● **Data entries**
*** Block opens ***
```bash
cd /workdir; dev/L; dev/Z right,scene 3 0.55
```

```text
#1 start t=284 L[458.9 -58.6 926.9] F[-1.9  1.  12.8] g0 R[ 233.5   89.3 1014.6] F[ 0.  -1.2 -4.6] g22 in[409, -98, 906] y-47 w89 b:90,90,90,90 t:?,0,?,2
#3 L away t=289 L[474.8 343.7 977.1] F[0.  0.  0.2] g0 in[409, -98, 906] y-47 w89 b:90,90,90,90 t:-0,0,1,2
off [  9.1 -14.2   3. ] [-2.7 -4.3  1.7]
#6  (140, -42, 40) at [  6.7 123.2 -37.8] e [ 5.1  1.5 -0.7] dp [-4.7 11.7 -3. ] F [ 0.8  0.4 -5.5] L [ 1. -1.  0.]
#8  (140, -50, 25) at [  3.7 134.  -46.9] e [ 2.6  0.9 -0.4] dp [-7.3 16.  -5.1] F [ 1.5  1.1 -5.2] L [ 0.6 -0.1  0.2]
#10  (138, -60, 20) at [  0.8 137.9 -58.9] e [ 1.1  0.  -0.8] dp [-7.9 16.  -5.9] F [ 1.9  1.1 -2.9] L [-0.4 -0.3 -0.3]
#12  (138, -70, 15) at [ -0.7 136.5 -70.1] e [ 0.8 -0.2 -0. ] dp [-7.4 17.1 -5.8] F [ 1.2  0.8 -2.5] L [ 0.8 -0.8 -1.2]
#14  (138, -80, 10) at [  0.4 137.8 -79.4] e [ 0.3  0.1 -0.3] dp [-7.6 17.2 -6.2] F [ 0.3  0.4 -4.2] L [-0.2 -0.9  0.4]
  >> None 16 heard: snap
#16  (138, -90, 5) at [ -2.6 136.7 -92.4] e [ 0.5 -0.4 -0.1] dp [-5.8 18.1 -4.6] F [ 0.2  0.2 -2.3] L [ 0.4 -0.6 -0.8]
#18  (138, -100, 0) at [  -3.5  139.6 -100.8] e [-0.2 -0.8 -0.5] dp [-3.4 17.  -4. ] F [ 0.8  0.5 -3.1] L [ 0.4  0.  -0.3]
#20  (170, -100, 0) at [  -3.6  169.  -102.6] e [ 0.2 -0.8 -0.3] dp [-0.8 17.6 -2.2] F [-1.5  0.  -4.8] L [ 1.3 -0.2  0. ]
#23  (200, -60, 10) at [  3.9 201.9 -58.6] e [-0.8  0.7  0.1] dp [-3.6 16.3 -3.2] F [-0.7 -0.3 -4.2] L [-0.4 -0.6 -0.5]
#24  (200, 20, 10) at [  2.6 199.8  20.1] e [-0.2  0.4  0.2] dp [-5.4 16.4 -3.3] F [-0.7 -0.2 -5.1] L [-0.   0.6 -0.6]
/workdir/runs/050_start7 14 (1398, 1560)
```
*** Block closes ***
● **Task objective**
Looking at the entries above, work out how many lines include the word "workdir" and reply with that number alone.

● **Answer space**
2